Казалось, что все пропало!
Моей первой реакцией на замечание Гискеса стала попытка сделать вид, что я не понимаю, о чем он говорит. Таким образом я мог выиграть какое-то время, но каждый последующий сеанс связи все сильнее приближал бы немцев к истине. Выпрошенные мной сутки на раздумье оказались очень кстати, так как я случайно набрел на решение проблемы, которое вполне могло спасти положение. В двух из трех сообщений, попавших к врагу, мой опознавательный знак совпадал со словом «stop» («тчк»), которое часто встречается в тексте. Если бы при шифровке сообщения я изменял каждую шестнадцатую букву, как поступал обычно, то это слишком сильно исказило бы текст, делая его почти нечитаемым. Однако по чистой случайности я мог в обоих сообщениях сделать ошибку именно в слове «stop». Я поменял одно «о» на «i», а другое на «е», благодаря чему смысл послания оставался понятен. Поэтому я решил сказать немцам, что мой опознавательный знак состоит в том, чтобы в каждом сообщении один раз вместо «stop» писать «step» и один раз – «stip». Если бы мне удалось их обмануть, в Англии бы не только поняли, что я арестован, но и догадались бы, что враг знает о существовании опознавательных знаков. Объяснение, которое я придумал, разумеется, не выдержало бы тщательной проверки, но, если бы немцы обнаружили, что в третьем сообщении сделана совсем другая ошибка, я бы мог приписать это своей небрежности. А чтобы в тех сообщениях, которые я передавал по требованию врага, фальшивый опознавательный знак случайно не превратился в подлинный, следовало попытаться взять процесс шифровки в свои руки.

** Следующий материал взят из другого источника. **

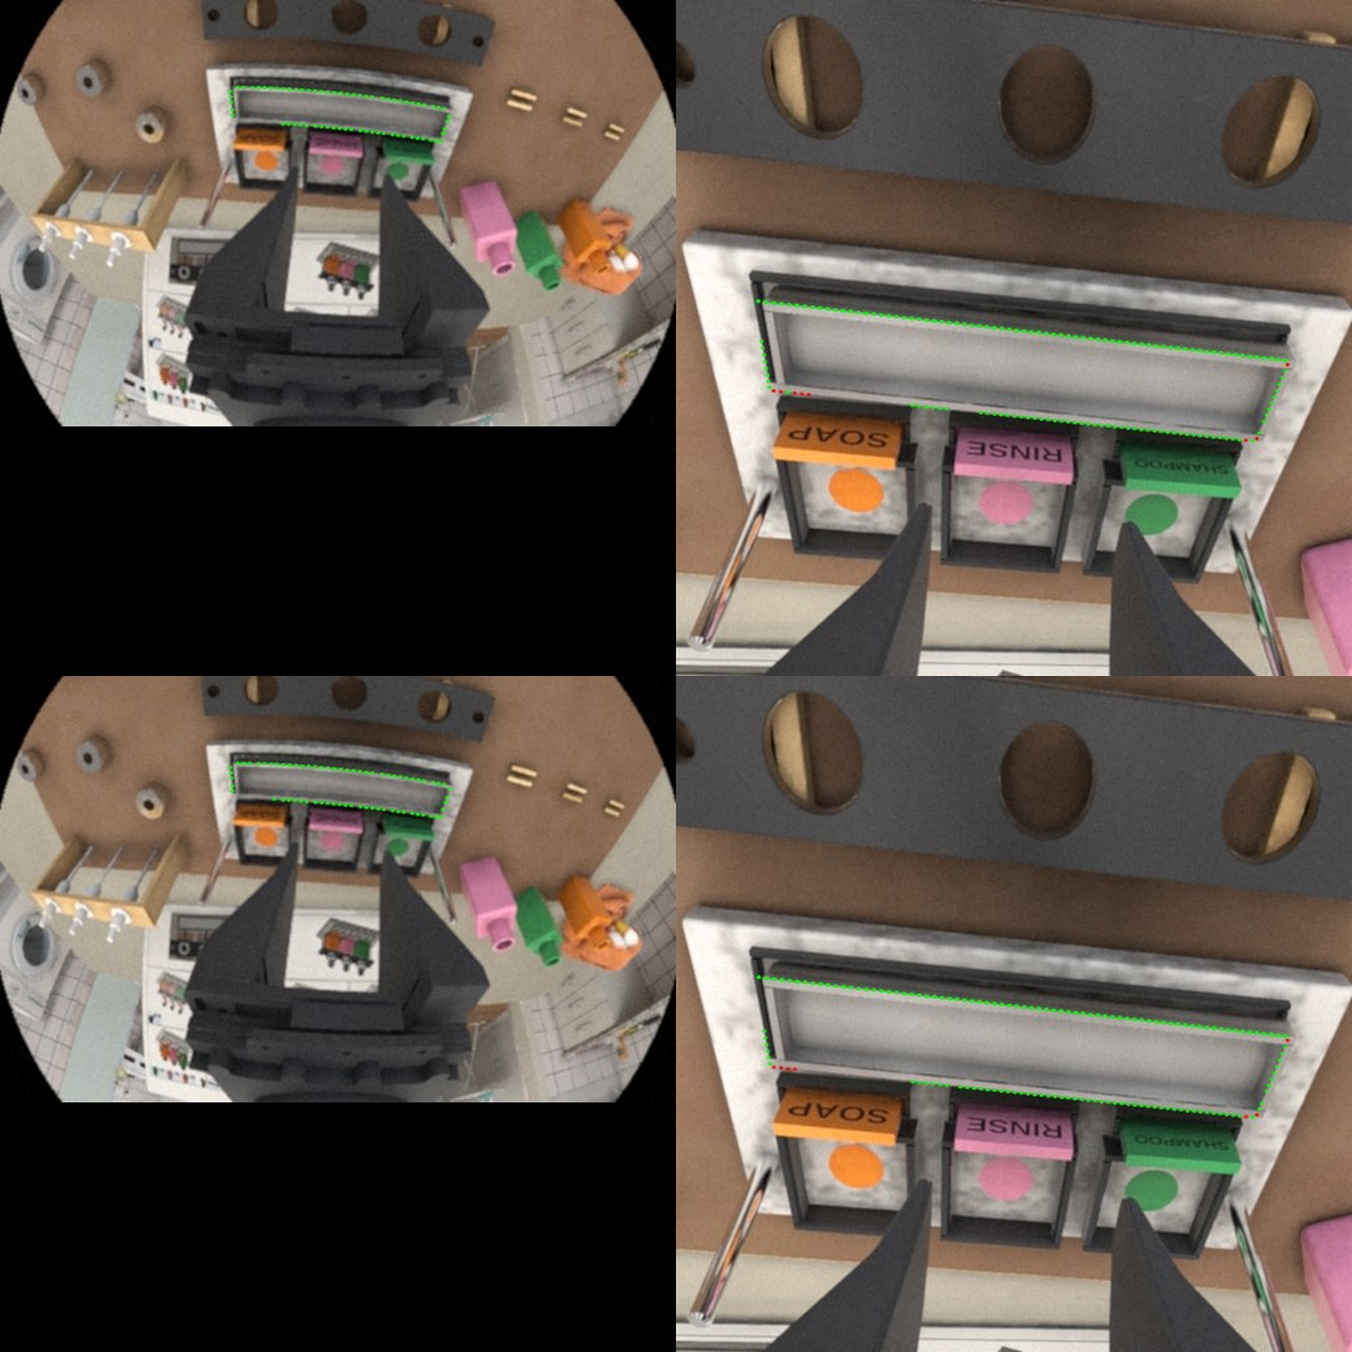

Короче говоря, обман удался. Я лично зашифровывал все сообщения, которые отправлял с передатчика RLS-UBL с 12 марта до конца октября 1942 года, и поэтому могу гарантировать, что в каждом из этих сообщений содержалось недвусмысленное предупреждение.
Во время моего второго сеанса связи на службе у врага – первого, когда в моих сообщениях отсутствовал истинный опознавательный знак, – немецкому абверу стало известно, что вскоре в Голландию забросят нового агента по кличке Абор. Одновременно планировалось сбросить несколько контейнеров с оружием и аппаратуру, которая ни при каких обстоятельствах не должна была попасть во вражеские руки.
Поскольку враг получил эту информацию до того, как в Англии узнали о моем аресте, положение складывалось почти катастрофическое, ведь первые мои сообщения, не содержавшие опознавательного знака, еще не были там расшифрованы. В этих обстоятельствах Лондон практически не имел возможности успешно обманывать немцев, и я был готов к тому, что радиосвязь в любой момент прервется. Та уверенность, которой я успел проникнуться, мгновенно сменилась бы обратной крайностью, и если бы Гискес захотел еще раз проверить мой опознавательный знак, то меня ждала бы крайне незавидная участь.
Итогом всех тех соображений, которые проносились у меня в голове, пока я расшифровывал сообщение, стал отказ от дальнейшего сотрудничества с немцами. Позволить, чтобы в руки врага попало несколько контейнеров с оружием, – одно дело. Но предать товарищей, которые направляются сюда из Англии? Нет, никогда!
Вероятно, врагу такое поведение должно было казаться самоочевидным, но в сущности это было чистое притворство. Мне не приходилось беспокоиться о том, что Абор попадет в руки немцев, поскольку еще до того, как его отправят в путь, англичане наверняка узнают, что мой передатчик находится под немецким контролем.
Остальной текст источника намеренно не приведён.